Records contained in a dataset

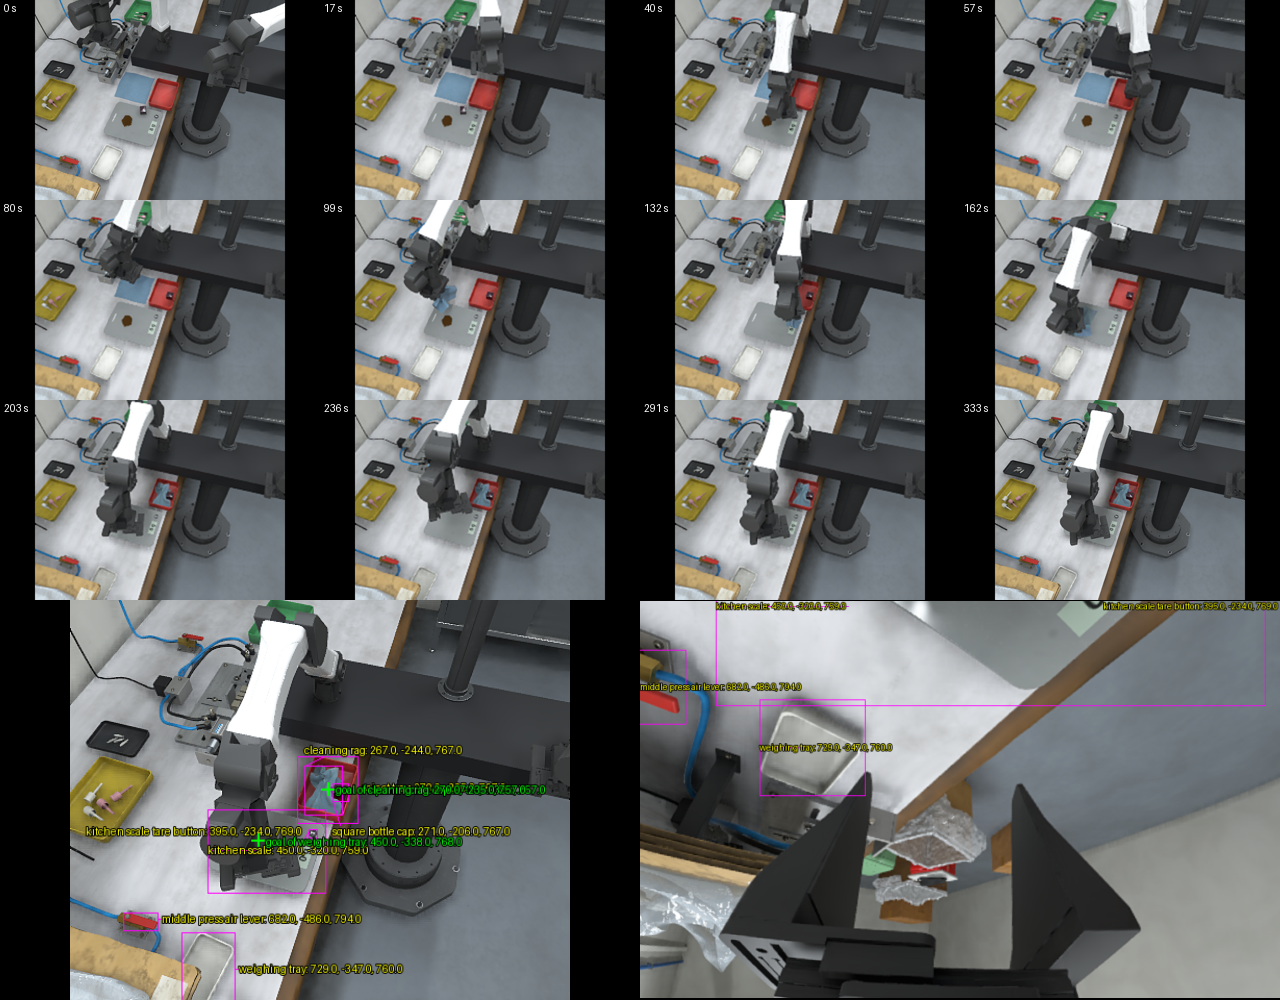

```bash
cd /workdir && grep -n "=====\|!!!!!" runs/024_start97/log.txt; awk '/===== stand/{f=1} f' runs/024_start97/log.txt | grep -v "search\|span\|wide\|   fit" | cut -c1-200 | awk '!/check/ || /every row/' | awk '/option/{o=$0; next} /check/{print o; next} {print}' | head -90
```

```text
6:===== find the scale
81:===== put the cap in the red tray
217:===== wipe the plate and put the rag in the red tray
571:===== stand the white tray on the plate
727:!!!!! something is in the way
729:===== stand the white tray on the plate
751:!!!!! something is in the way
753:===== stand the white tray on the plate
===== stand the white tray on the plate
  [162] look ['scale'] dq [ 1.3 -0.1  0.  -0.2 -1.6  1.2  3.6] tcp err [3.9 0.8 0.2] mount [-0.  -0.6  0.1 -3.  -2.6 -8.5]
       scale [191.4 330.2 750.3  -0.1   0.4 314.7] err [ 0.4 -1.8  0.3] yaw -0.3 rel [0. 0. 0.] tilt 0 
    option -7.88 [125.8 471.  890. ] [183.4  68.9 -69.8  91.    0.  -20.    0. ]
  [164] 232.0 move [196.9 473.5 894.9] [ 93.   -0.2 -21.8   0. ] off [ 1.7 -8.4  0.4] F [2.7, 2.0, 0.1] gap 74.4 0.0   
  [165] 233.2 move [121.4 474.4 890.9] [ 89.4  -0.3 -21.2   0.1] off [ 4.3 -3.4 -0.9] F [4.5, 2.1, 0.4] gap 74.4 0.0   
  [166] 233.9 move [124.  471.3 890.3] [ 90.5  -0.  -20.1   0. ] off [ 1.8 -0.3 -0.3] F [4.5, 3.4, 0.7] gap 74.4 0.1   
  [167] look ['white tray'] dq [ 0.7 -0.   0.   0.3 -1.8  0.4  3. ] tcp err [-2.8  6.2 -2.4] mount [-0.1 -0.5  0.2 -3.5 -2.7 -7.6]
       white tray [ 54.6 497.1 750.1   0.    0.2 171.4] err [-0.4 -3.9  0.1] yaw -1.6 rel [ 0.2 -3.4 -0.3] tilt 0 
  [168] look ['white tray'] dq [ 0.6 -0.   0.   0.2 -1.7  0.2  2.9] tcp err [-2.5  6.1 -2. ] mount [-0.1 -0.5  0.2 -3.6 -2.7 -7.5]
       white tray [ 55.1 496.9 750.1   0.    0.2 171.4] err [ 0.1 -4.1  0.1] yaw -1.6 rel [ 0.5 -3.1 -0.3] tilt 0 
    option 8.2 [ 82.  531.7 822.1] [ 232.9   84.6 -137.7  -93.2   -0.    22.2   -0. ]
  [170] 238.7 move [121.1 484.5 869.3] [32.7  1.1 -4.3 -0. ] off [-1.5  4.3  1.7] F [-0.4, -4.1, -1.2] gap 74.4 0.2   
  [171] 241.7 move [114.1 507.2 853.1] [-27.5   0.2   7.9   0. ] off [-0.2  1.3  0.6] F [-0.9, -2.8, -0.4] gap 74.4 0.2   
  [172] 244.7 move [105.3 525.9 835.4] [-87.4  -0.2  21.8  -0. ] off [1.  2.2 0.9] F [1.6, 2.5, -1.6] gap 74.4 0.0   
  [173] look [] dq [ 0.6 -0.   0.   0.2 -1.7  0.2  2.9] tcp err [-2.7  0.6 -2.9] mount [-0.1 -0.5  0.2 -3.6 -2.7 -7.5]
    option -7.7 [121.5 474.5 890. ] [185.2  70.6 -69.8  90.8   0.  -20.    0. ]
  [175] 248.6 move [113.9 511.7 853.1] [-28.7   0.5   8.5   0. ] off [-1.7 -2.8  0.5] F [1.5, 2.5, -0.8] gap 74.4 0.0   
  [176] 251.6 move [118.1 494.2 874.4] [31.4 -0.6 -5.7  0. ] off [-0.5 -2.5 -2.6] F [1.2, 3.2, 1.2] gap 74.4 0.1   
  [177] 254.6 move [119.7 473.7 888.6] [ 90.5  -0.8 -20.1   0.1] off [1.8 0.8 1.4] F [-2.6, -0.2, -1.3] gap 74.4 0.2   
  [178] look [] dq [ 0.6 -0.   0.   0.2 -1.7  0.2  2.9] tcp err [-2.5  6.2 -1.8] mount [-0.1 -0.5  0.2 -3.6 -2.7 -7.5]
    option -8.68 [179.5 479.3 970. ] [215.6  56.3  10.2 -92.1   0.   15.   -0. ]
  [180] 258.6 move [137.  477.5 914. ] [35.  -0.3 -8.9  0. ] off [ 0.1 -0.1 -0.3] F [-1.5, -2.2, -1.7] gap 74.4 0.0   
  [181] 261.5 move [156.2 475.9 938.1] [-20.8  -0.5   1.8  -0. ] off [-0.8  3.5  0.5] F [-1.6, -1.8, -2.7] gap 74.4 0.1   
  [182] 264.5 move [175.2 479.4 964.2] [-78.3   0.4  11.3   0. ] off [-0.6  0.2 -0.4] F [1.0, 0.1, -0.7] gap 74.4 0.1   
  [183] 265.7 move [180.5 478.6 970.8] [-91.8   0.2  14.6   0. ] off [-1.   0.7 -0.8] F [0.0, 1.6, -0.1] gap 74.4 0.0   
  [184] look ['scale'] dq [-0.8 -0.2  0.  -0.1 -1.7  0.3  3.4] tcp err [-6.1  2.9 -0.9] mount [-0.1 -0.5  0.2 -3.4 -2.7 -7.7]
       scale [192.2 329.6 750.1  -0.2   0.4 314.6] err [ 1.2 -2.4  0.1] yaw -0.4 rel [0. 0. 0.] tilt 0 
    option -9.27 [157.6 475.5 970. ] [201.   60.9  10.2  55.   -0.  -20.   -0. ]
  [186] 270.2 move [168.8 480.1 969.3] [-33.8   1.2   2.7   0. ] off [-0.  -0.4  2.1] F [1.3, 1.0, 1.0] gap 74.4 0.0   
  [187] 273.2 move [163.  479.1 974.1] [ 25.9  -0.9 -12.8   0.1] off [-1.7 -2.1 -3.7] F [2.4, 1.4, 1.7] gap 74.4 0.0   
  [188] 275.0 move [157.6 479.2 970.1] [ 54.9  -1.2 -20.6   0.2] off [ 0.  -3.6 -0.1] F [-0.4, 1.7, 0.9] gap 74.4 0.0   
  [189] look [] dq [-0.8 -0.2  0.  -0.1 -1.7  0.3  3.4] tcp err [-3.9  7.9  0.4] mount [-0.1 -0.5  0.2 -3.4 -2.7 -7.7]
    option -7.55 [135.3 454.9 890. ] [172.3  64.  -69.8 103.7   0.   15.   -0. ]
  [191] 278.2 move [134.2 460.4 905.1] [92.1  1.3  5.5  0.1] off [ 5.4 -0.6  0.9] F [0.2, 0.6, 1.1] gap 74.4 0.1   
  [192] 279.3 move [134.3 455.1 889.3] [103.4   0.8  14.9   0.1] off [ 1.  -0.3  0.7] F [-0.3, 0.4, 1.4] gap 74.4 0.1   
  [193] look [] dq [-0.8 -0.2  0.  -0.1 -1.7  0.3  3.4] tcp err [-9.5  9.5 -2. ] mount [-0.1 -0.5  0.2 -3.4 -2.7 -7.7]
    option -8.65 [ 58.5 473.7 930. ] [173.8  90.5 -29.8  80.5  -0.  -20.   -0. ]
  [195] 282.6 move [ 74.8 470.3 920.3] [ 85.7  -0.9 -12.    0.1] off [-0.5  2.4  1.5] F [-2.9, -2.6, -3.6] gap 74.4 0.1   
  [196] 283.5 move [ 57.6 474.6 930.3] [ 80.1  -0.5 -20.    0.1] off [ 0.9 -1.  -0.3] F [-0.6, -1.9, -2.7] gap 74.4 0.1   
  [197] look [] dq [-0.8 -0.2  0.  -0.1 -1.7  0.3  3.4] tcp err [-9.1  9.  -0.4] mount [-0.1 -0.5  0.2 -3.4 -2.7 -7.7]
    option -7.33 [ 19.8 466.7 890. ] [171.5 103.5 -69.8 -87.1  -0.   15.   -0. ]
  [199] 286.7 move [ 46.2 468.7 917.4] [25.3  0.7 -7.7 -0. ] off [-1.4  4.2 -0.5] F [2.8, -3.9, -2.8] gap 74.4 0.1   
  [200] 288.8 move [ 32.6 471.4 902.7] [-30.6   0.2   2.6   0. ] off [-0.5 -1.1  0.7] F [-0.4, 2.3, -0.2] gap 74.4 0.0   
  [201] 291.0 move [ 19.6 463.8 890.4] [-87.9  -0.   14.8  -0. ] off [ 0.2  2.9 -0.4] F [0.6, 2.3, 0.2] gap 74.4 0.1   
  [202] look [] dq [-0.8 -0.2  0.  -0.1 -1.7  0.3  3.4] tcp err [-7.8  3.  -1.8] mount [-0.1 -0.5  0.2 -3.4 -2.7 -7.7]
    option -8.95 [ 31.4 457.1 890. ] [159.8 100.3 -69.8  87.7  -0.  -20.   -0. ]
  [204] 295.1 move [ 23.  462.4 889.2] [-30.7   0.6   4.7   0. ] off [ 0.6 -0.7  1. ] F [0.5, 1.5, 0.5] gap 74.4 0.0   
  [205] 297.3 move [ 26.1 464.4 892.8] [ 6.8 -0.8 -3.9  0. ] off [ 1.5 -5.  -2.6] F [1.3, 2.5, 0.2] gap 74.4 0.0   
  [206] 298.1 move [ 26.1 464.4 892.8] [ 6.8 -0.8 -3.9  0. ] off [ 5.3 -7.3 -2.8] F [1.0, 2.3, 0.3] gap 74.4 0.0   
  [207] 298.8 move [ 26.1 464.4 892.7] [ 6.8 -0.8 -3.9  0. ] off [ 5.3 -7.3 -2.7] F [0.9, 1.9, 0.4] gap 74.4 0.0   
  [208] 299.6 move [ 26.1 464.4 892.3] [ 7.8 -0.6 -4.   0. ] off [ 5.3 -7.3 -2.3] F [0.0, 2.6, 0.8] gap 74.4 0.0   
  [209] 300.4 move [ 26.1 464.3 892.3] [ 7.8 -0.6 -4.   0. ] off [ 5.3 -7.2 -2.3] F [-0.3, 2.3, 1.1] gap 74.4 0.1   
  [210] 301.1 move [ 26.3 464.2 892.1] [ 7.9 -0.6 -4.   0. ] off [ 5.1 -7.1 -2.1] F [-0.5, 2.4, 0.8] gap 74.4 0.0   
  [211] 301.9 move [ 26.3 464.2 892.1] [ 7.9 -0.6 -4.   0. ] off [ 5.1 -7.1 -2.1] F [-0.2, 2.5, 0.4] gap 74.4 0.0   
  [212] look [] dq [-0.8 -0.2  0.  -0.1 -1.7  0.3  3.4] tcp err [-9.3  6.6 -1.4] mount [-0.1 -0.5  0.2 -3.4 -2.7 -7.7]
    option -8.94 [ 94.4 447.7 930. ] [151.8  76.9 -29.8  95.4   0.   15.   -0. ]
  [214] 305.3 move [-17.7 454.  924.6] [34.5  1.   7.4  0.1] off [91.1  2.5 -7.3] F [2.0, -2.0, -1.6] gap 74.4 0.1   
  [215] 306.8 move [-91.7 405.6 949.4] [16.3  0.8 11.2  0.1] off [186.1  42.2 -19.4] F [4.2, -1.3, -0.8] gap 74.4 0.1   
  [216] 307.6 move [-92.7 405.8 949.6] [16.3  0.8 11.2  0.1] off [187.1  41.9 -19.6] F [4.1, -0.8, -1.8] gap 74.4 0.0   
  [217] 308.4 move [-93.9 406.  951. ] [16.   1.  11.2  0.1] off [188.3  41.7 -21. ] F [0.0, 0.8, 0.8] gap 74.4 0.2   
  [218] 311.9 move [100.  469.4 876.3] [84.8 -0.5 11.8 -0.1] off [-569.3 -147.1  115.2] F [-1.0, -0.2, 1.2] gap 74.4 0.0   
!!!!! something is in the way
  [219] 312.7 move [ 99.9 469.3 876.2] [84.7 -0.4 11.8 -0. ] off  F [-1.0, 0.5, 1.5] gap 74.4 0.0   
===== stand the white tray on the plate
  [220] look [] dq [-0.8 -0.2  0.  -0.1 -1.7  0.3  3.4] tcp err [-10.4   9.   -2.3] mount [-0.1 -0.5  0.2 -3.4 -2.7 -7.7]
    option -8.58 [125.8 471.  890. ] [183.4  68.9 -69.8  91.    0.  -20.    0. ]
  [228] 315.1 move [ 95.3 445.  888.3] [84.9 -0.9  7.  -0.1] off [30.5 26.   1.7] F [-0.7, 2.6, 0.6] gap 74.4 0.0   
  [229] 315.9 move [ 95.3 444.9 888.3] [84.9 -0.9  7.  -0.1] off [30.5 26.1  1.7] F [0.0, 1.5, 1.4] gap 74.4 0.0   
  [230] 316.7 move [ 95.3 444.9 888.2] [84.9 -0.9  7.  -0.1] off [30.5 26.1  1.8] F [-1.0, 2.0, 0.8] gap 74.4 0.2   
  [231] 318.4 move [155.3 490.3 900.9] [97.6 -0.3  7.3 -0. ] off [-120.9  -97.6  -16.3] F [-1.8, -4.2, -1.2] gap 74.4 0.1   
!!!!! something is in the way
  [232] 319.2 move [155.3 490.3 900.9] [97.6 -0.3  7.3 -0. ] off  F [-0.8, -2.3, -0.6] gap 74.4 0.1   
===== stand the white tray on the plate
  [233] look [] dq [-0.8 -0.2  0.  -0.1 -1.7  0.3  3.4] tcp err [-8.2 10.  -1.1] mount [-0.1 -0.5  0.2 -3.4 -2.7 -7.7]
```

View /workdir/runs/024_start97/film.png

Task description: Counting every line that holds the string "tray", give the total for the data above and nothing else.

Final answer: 12